Menurut Kepala Dinas Kebudayaan Bali, I Wayan Kun Adnyana mengatakan langkah ini dilakukan menyusul semakin banyaknya seni tari sakral yang banyak bergeser dan mulai dipentaskan untuk kepentingan komersialisasi.
“Fenomena tersebut menimbulkan keresahan dan keprihatinan di masyarakat terutama bagi para seniman, budayawan, pemuka adat karena bisa melunturkan nilai-nilai kesakralan, memudarnya keutuhan seni, aura magis, muatan taksu budaya Bali,” ujarnya.
Dikatakan, jadi upaya ini sebagai upaya untuk memberikan penguatan dan perlindungan terhadap tari sakral Bali. Surat keputusan bersama tersebut diketahui total ada 127 jenis tarian yang dilarang, namun kedepan tidak menutup kemungkinan bisa bertambah lagi sesuai dengan usulan masyarakat.
Sementara Gubernur Bali Wayan Koster menyebutkan seni budaya yang ada di Bali bukan seni biasa, melainkan berakar dari karya yang diciptakan untuk kepentingan upacara. Di mana kepentingan agama dan upakara agama dijalankan dengan satu tradisi adat istiadat yang juga diisi dengan unsur seni.
“Itulah kelebihan kita di Bali, ada gamelan serta tarian. Tariannya bersifat sakral karena dipentaskan saat ada upacara agama. Masyarakat juga perlu memahami pentingnya hal ini, dan memang harus dijaga bersama kesakralannya, sebagai suatu karya kreatif yang dibuat untuk upacara keagamaan, adat, agama dan budaya dalam satu kesatuan,” kata Wayan Koster.
Ditambahkannya, saya menampik bahwa langkah ini sebagai upaya untuk mengekang kreativitas, seniman yang ada di Bali. Silahkan berkreasi dengan berbasis kepada seni tradisi sakral, namun tentu dibedakan dari garapan dan kemasannya. Namanya pun beda. Ini semata-mata untuk kepentingan penguatan kesakralan tari tradisi kita, agar kita punya ‘pagar’ untuk mengontrol hal tersebut. Mudah-mudahan ini jadi langkah penting kita untuk memajukan kebudayaan di Bali.

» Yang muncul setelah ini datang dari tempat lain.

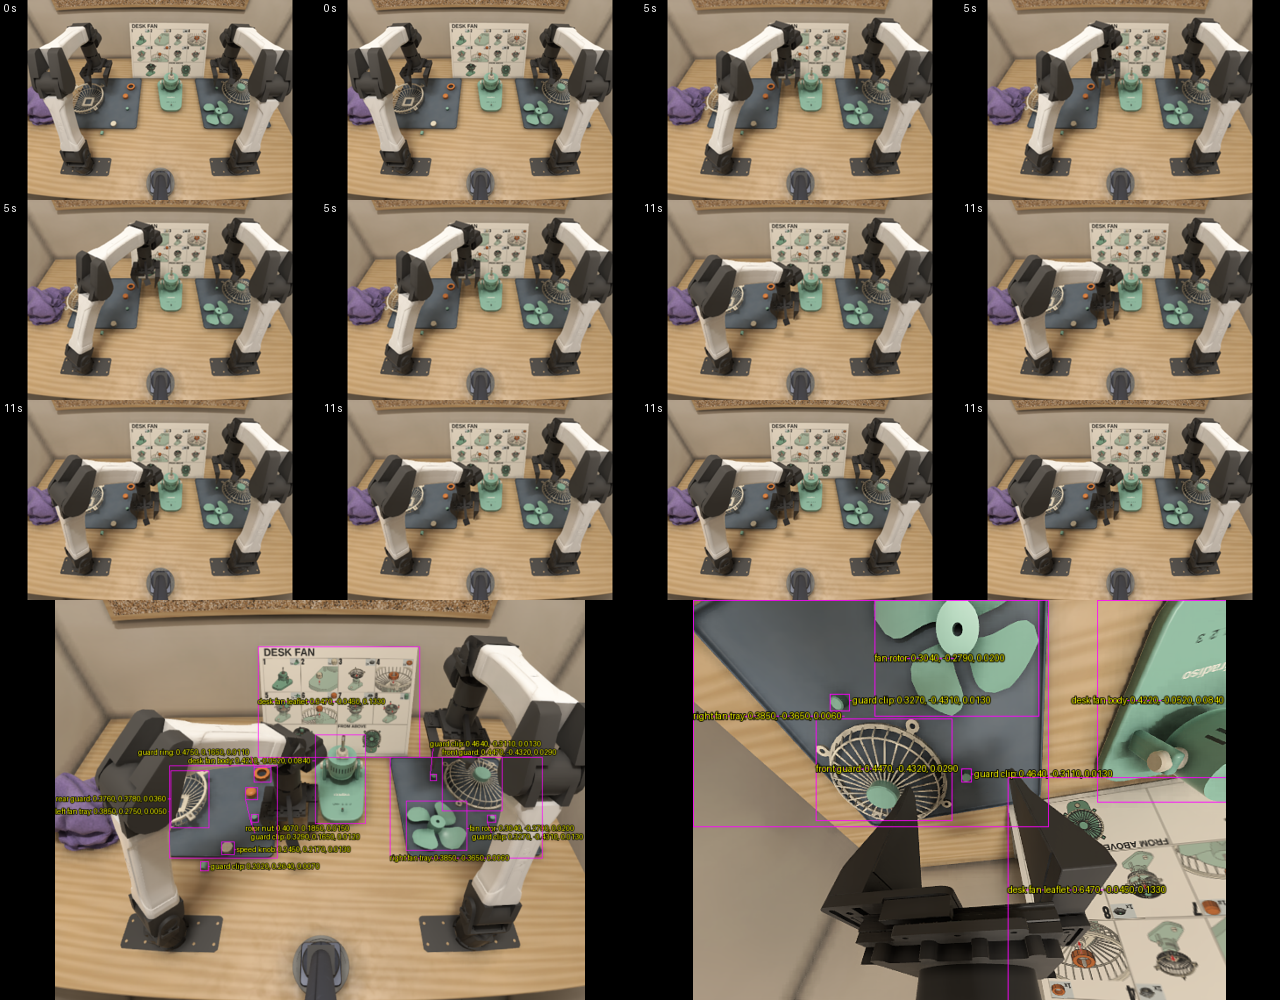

Sementara itu, rektor institut seni indonesia (ISI) Denpasar I Gede Arya Sugiartha menyebut daftar tarian yang disakralkan tersebut sudah melalui kajian antara lain melibatkan tim dari ISI Denpasar, dinas Kebudayaan provinsi Bali serta majelis pertimbangan dan pembinaan kebudayaan (Listibya) Bali.
Sugiarta menuturkan, kedepan tetap diperlukan kegiatan sosialisasi terkait kesepakatan ini agar tidak terjadi salah pemahaman masyarakat. Sekali lagi ini bukan mengekang kreativitas, namun upaya untuk mendudukkan seni sakral ini di tempat yang semestinya. Unsur nilainya bisa berkembang lagi di masyarakat.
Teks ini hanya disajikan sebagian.